These Gold Awards have delivered a blizzard of Blizzards. From the do-it-all Latigo we now move to precisely the other end of the scale. This time we inhabit the upper echelons of ski hooliganism in the large-footprinted shape of the Blizzard Spur, a de-metalled, carbon-ended pow monster.
Everyone needs to try a pair of powder skis in the right conditions, but it’s worth working out what sort of skiing you want to do. The Spur isn’t a super-stiffy designed to draw a long, fast number 11 down a face while testing your goggles’ air-tightness. Nor is it
a Line Sir Francis Bacon-like fun-machine which turns every run into a backcountry freestyle festival. Happily, it does both. Super-light tips and plenty of rocker deliver gruesome maneuverability and makes the fun stuff happen without effort.

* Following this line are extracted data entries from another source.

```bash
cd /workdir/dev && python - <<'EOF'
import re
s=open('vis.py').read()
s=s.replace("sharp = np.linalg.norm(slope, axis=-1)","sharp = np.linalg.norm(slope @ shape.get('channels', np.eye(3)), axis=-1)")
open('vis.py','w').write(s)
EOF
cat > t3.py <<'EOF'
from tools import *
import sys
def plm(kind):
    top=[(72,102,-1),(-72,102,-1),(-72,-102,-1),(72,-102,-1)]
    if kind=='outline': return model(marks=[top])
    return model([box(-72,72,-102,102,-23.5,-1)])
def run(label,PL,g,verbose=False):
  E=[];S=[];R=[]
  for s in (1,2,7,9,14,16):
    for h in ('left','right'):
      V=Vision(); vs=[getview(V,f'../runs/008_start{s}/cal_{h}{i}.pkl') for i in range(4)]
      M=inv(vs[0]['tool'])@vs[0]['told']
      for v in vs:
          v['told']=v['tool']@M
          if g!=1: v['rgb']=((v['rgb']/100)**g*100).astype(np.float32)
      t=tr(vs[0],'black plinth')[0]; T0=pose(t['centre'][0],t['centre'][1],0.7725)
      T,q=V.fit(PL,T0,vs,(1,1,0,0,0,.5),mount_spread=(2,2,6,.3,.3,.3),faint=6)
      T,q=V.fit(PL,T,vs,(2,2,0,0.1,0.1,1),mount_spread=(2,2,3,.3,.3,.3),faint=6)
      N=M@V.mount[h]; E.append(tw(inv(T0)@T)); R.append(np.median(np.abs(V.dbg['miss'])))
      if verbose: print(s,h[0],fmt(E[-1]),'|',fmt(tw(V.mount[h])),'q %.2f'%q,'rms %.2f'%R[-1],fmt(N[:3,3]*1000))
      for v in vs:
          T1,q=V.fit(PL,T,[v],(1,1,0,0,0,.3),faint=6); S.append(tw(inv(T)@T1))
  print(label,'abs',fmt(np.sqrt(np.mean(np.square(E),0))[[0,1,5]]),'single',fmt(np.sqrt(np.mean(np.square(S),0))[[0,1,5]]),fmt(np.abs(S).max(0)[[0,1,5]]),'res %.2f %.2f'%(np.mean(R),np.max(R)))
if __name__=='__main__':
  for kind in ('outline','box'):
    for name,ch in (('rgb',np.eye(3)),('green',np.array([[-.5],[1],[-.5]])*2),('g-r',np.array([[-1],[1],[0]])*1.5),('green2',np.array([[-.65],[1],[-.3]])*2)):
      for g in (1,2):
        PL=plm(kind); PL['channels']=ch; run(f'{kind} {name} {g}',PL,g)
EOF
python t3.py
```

Chrigl, Fall-Line’s chief big-mountain reviewer, Freeride World Tour wildcard and a chap who explores the inside and outside of the envelope, figured it hit every key parameter. “Fantastic edge hold for its weight. Good snappy feel. Can be skied slowly,
in a hyperactive jump-turn or a high-speed-straightline way,” he raved, and then went away again without handing them back.
We like a lack of weight but when faced with the Spur we questioned whether powder skis should be so light, and we were also concerned that a lack of metal would kill the dampness needed for high speed. It turns out that if you build a ski right, it just works.